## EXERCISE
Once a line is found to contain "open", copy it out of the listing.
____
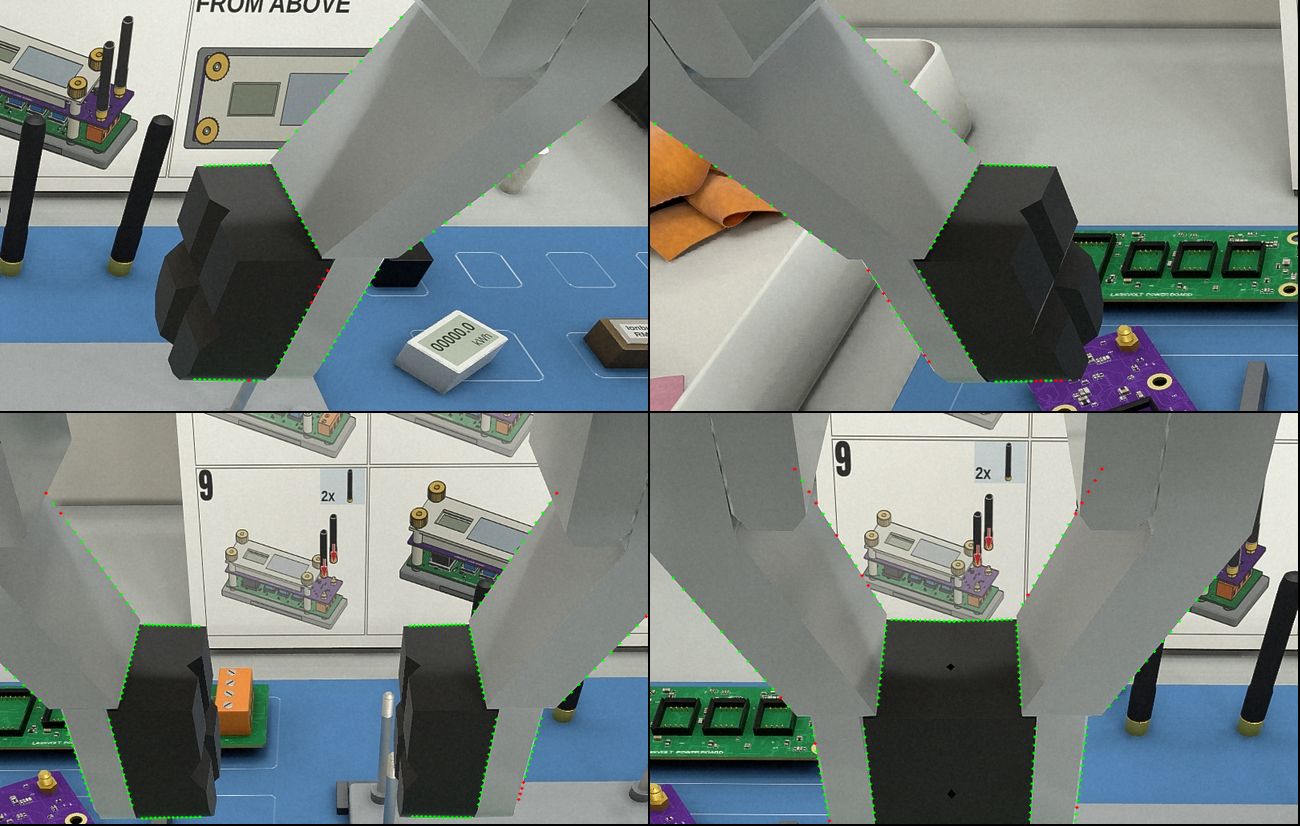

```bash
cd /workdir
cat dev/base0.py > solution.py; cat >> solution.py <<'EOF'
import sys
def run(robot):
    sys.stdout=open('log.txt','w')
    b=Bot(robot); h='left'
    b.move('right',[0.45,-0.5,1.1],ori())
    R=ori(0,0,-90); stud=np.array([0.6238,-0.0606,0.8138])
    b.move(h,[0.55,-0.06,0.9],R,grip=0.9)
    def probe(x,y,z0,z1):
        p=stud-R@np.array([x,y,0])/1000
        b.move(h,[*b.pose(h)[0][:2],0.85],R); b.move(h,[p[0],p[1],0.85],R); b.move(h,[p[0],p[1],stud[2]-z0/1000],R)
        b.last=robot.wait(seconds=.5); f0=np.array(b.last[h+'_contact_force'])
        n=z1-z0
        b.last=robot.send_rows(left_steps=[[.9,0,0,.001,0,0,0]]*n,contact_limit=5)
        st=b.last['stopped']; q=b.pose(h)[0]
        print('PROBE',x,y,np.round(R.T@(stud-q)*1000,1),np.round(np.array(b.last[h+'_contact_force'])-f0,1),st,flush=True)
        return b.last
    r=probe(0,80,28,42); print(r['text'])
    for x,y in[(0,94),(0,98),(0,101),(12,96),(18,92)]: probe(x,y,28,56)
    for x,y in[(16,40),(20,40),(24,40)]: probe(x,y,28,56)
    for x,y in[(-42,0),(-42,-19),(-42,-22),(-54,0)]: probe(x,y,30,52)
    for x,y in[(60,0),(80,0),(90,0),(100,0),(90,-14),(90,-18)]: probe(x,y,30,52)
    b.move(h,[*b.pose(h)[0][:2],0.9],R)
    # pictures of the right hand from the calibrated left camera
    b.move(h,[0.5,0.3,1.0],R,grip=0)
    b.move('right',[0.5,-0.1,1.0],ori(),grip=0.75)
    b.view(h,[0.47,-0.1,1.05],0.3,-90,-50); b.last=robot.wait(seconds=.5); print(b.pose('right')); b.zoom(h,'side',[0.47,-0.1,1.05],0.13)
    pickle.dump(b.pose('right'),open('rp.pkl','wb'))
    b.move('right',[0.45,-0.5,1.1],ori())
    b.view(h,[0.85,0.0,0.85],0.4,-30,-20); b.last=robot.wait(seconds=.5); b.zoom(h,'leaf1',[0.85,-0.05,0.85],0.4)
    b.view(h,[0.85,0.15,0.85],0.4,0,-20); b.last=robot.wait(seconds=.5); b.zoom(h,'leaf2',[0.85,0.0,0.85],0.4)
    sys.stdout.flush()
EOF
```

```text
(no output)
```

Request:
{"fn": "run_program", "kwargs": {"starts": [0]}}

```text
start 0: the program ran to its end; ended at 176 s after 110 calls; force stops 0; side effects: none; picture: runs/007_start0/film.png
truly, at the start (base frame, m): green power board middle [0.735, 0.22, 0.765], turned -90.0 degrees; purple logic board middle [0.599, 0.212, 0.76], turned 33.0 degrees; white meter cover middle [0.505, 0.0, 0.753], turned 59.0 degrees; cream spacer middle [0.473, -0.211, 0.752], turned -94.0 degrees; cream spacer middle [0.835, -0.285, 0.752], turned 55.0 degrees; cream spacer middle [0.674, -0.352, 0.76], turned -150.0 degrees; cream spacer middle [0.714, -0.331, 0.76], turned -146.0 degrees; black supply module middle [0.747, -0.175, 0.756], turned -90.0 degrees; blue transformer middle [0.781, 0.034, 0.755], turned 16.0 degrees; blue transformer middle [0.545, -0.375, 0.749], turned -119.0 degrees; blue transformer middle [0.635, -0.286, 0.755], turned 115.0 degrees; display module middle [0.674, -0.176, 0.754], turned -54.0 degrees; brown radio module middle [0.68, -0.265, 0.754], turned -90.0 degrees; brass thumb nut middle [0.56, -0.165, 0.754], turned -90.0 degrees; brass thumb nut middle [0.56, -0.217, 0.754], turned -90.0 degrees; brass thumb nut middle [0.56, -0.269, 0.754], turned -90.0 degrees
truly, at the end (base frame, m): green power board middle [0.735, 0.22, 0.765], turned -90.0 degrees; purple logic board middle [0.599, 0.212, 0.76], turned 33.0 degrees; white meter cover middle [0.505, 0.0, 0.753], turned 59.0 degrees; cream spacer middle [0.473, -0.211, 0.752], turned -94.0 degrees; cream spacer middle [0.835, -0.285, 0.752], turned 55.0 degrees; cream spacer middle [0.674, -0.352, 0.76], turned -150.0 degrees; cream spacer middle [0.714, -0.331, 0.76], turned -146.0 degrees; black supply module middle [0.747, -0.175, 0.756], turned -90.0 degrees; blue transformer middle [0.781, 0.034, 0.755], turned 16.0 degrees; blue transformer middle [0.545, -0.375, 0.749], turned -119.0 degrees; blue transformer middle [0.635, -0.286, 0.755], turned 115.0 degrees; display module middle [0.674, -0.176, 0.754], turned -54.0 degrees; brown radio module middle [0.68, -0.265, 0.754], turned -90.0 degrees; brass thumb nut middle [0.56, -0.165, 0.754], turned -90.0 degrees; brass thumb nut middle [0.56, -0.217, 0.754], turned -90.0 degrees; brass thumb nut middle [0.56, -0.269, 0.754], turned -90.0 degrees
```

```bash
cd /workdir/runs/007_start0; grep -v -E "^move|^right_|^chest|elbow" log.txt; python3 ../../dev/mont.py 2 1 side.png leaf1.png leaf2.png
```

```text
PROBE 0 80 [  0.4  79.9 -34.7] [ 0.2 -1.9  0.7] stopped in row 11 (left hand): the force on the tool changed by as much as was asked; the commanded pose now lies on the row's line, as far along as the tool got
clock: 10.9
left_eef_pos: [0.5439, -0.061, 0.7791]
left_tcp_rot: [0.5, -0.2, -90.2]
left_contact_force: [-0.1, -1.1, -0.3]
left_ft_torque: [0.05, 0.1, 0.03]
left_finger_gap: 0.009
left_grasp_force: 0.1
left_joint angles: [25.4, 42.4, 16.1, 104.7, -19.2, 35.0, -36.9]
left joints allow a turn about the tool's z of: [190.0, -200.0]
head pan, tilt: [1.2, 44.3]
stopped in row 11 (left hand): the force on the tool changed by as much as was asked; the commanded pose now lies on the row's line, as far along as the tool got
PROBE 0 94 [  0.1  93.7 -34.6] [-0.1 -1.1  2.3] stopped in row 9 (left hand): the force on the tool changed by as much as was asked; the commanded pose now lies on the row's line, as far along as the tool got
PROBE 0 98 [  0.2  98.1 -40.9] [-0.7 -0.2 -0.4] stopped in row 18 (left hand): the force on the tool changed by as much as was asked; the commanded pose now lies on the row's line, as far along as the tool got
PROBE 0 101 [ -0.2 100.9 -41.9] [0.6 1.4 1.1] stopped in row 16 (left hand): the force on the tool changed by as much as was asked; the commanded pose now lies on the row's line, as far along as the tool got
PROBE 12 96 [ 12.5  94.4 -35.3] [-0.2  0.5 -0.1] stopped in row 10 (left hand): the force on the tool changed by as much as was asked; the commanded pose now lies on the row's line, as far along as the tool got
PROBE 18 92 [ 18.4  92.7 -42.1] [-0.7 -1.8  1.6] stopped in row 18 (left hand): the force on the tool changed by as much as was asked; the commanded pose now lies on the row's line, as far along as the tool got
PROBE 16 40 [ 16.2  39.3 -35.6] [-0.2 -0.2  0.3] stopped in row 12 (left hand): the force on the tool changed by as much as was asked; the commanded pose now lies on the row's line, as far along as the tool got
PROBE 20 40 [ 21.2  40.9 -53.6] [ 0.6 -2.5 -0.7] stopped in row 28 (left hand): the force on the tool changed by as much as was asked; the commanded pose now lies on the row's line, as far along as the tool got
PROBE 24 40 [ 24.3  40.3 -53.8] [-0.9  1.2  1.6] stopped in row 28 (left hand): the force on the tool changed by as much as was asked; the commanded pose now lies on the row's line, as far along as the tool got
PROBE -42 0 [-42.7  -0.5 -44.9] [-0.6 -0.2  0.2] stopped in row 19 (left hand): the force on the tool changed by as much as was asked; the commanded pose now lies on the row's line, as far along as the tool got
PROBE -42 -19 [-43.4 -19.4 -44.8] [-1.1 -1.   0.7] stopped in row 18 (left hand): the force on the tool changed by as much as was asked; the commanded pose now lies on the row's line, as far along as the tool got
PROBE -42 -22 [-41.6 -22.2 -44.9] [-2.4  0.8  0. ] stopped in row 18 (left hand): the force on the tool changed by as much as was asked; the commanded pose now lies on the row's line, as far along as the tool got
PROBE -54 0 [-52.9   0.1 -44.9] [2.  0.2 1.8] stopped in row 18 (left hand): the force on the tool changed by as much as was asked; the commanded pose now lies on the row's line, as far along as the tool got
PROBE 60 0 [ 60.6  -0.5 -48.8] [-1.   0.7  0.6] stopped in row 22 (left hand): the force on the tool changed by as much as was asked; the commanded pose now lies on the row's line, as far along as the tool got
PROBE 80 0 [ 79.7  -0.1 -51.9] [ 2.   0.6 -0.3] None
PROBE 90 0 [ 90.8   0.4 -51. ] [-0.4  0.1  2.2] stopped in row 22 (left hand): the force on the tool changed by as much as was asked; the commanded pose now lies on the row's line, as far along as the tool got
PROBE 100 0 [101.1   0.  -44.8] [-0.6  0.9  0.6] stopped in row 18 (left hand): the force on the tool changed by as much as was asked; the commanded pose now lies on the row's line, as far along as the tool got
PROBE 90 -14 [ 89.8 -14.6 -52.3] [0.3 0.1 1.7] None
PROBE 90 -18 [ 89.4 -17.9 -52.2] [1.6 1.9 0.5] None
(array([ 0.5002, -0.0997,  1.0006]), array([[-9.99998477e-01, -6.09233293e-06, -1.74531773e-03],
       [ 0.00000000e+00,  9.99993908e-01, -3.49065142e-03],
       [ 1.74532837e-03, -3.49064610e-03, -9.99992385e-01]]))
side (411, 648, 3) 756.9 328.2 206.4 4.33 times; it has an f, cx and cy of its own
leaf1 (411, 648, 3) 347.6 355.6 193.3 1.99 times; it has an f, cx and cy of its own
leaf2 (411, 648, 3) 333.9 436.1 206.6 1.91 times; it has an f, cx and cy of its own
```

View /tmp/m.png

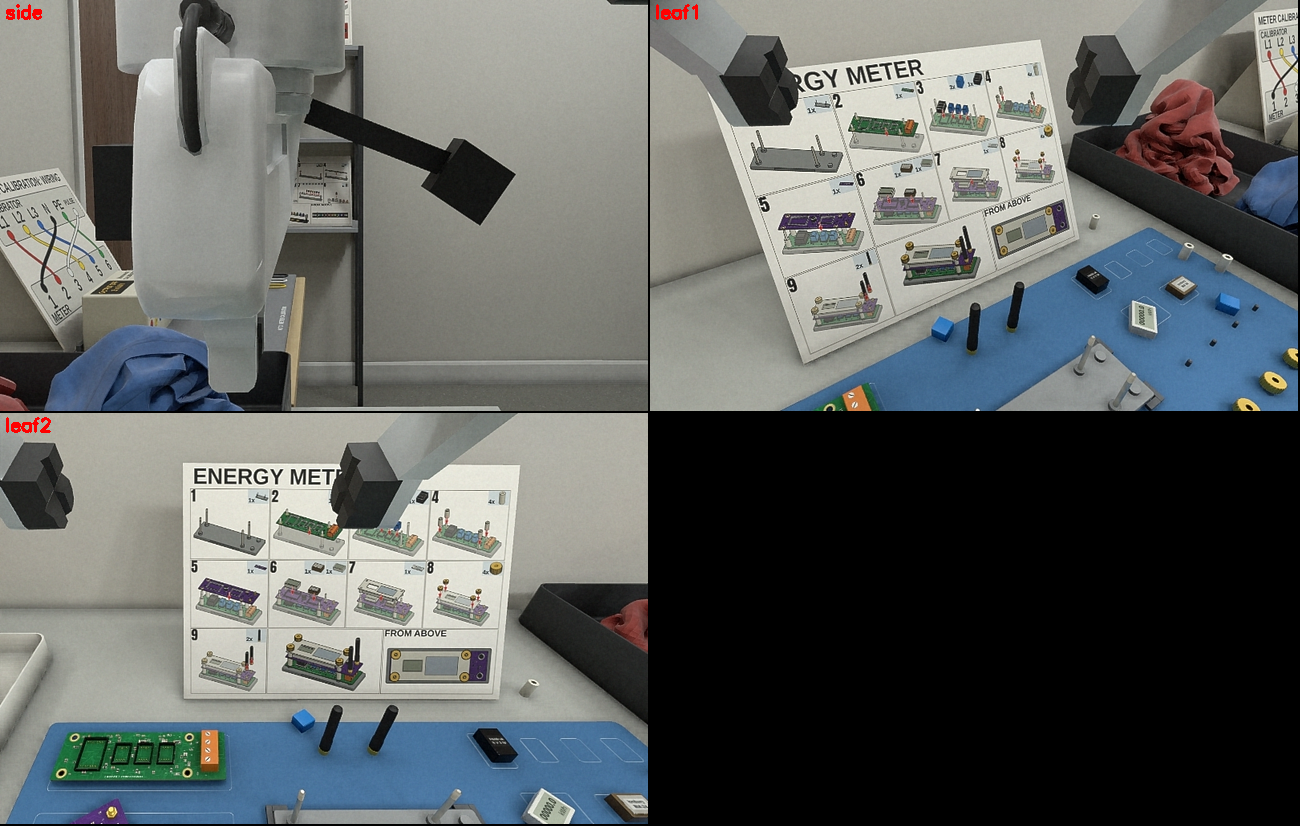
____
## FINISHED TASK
    sys.stdout=open('log.txt','w')
    pickle.dump(b.pose('right'),open('rp.pkl','wb'))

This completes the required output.